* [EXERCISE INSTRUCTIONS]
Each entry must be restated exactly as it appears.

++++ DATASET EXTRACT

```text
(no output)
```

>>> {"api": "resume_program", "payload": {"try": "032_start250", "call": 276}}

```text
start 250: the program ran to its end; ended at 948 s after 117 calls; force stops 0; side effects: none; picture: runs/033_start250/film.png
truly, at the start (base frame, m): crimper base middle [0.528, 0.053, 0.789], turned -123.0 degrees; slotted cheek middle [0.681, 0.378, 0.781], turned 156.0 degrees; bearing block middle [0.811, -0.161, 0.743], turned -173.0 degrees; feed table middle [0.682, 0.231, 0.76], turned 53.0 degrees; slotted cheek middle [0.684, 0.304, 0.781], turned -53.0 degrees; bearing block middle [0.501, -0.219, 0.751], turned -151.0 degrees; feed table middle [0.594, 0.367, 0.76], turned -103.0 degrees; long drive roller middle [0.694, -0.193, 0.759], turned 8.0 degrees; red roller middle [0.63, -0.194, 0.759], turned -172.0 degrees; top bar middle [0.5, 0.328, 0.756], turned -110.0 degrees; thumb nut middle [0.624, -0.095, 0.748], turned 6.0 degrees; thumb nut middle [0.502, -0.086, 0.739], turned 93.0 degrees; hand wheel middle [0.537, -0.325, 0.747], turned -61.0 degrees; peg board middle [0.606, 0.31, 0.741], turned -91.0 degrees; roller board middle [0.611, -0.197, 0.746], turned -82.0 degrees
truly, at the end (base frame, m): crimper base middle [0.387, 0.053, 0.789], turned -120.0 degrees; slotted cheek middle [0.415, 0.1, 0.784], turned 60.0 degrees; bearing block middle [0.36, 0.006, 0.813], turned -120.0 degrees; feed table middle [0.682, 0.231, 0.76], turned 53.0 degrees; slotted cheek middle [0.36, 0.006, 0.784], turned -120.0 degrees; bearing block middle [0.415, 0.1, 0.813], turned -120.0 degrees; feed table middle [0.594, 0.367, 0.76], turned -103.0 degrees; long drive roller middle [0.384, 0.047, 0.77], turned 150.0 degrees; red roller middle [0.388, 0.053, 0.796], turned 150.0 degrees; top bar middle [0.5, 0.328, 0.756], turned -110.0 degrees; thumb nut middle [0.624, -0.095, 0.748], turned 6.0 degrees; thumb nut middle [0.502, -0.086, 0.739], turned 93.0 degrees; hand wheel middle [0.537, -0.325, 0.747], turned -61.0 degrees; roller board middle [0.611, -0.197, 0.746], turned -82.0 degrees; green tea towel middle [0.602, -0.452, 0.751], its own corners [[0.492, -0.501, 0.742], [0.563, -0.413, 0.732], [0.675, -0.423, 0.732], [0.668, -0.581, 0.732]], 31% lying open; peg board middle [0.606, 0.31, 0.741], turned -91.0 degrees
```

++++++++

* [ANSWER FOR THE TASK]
```text
(no output)
```

>>> {"api": "resume_program", "payload": {"try": "032_start250", "call": 276}}

```text
start 250: the program ran to its end; ended at 948 s after 117 calls; force stops 0; side effects: none; picture: runs/033_start250/film.png
truly, at the start (base frame, m): crimper base middle [0.528, 0.053, 0.789], turned -123.0 degrees; slotted cheek middle [0.681, 0.378, 0.781], turned 156.0 degrees; bearing block middle [0.811, -0.161, 0.743], turned -173.0 degrees; feed table middle [0.682, 0.231, 0.76], turned 53.0 degrees; slotted cheek middle [0.684, 0.304, 0.781], turned -53.0 degrees; bearing block middle [0.501, -0.219, 0.751], turned -151.0 degrees; feed table middle [0.594, 0.367, 0.76], turned -103.0 degrees; long drive roller middle [0.694, -0.193, 0.759], turned 8.0 degrees; red roller middle [0.63, -0.194, 0.759], turned -172.0 degrees; top bar middle [0.5, 0.328, 0.756], turned -110.0 degrees; thumb nut middle [0.624, -0.095, 0.748], turned 6.0 degrees; thumb nut middle [0.502, -0.086, 0.739], turned 93.0 degrees; hand wheel middle [0.537, -0.325, 0.747], turned -61.0 degrees; peg board middle [0.606, 0.31, 0.741], turned -91.0 degrees; roller board middle [0.611, -0.197, 0.746], turned -82.0 degrees
truly, at the end (base frame, m): crimper base middle [0.387, 0.053, 0.789], turned -120.0 degrees; slotted cheek middle [0.415, 0.1, 0.784], turned 60.0 degrees; bearing block middle [0.36, 0.006, 0.813], turned -120.0 degrees; feed table middle [0.682, 0.231, 0.76], turned 53.0 degrees; slotted cheek middle [0.36, 0.006, 0.784], turned -120.0 degrees; bearing block middle [0.415, 0.1, 0.813], turned -120.0 degrees; feed table middle [0.594, 0.367, 0.76], turned -103.0 degrees; long drive roller middle [0.384, 0.047, 0.77], turned 150.0 degrees; red roller middle [0.388, 0.053, 0.796], turned 150.0 degrees; top bar middle [0.5, 0.328, 0.756], turned -110.0 degrees; thumb nut middle [0.624, -0.095, 0.748], turned 6.0 degrees; thumb nut middle [0.502, -0.086, 0.739], turned 93.0 degrees; hand wheel middle [0.537, -0.325, 0.747], turned -61.0 degrees; roller board middle [0.611, -0.197, 0.746], turned -82.0 degrees; green tea towel middle [0.602, -0.452, 0.751], its own corners [[0.492, -0.501, 0.742], [0.563, -0.413, 0.732], [0.675, -0.423, 0.732], [0.668, -0.581, 0.732]], 31% lying open; peg board middle [0.606, 0.31, 0.741], turned -91.0 degrees
```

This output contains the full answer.